Monday, February 14, 2011

Riddles, koans, and queries

Riddles are language games that force us to think in new ways and are extremely popular with children, as well as with adults (though we may be loath to admit it). Who can forget such endlessly repeated riddles as "What's black and white and read all over?" with all its variant answers: newspaper, embarrassed zebra, etc.

Riddles have been popular since ancient times.  One of the oldest riddles was told to Oedipus by the Sphinx:

"What walks on four legs in the morning, two legs at noon, and three in the evening."

(This answer to this and other riddles will be at the end of this piece.)

One of my favorite riddles was told to me many years ago by a teenager:

"Those that make me do not use me, those that buy me do not want me, those that use me do not know it. What am I?"

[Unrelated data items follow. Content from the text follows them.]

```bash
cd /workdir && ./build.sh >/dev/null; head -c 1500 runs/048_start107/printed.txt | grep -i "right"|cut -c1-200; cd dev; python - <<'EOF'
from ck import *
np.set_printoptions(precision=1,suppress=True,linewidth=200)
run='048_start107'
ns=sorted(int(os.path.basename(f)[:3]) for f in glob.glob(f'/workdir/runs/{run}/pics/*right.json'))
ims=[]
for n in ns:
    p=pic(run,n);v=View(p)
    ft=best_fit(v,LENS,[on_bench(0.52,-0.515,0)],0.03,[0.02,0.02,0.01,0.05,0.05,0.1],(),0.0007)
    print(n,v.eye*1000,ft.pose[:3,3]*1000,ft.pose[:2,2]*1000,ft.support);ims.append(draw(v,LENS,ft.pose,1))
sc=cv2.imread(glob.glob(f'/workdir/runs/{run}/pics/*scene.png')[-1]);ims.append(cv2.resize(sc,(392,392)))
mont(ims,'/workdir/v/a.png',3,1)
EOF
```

Riddles often tease us with metaphysical questions, such as this seemingly unanswerable theological and social conundrum:

"I am greater than God, and more evil than the devil. The poor have me, and the rich lack me. Who am I?"

Other riddles are mini-poems, such as "I am a box of keys that unlocks your soul. What am I?"

Many of Emily Dickinson's poems resemble riddles, so much so that the Emily Dickinson Museum has created a riddle page for kids on its website: http://www.emilydickinsonmuseum.org/ed/node/231  "It sifts from leaden sieves" reads like an extended riddle that stretches the limits of language:

It sifts from Leaden Sieves --
It powders all the Wood.
It fills with Alabaster Wool
The Wrinkles of the Road --

It makes an Even Face
Of Mountain, and of Plain --
Unbroken Forehead from the East
Unto the East again --

It reaches to the Fence --
It wraps it Rail by Rail
Till it is lost in Fleeces --
It deals Celestial Vail

To Stump, and Stack -- and Stem --
A Summer's empty Room --
Acres of Joints, where Harvests were,
Recordless, but for them--

It Ruffles Wrists of Posts
As Ankles of a Queen --
Then stills its Artisans -- like Ghosts --
Denying they have been --


Hm mm, what could this strange creature be?

A riddle can also be used like a koan, a Zen story that forces us to think outside our rationalistic box. Like riddles and poems, Zen stories explore the boundaries of language and the mind:

A philosopher asked Buddha: `Without words, without the wordless, will you you tell me truth?'

The Buddha kept silence.

The philosopher bowed and thanked the Buddha, saying: `With your loving kindness I have cleared away my delusions and entered the true path.'

After the philosopher had gone, Ananda asked the Buddha what he had attained.

The Buddha replied, `A good horse runs even at the shadow of the whip.'

Here the message of enlightenment is conveyed not through words, but through silence and body language and metaphor--the "shadow of the whip."

Riddles are questions that open up our minds to new possibilities. In this respect, they are like the Quaker practice of using "queries" or open-ended questions to stimulate us to reflect more deeply. One of my favorite Quaker queries is:

"Do you practice the art of listening, even beyond words?"

Just before meeting for worship this Sunday, I felt led to compose this poem, which is based on a riddle: "When you say my name, I disappear. Who am I?"

Again, the answer to this and other riddles are listed below.


Who Am I?”
A Quaker riddle/koan/query


If you say my name,
I disappear.
I am the one
who can’t be named.

I am the one who comes
before the still small voice,
before the Word,
before the Om.
Before the beginning,
and after the end,
I am.

Without me you can’t hear
a symphony, a lover’s sigh,
or your heart’s desire.

The good speak of me often,
while the wisest ones say nothing.

To know who I am,
and who you are,
just listen, truly listen.






Answers: Man, Coffin, Nothing, Piano,  Snow (Emily Dickininson's poem), Silence.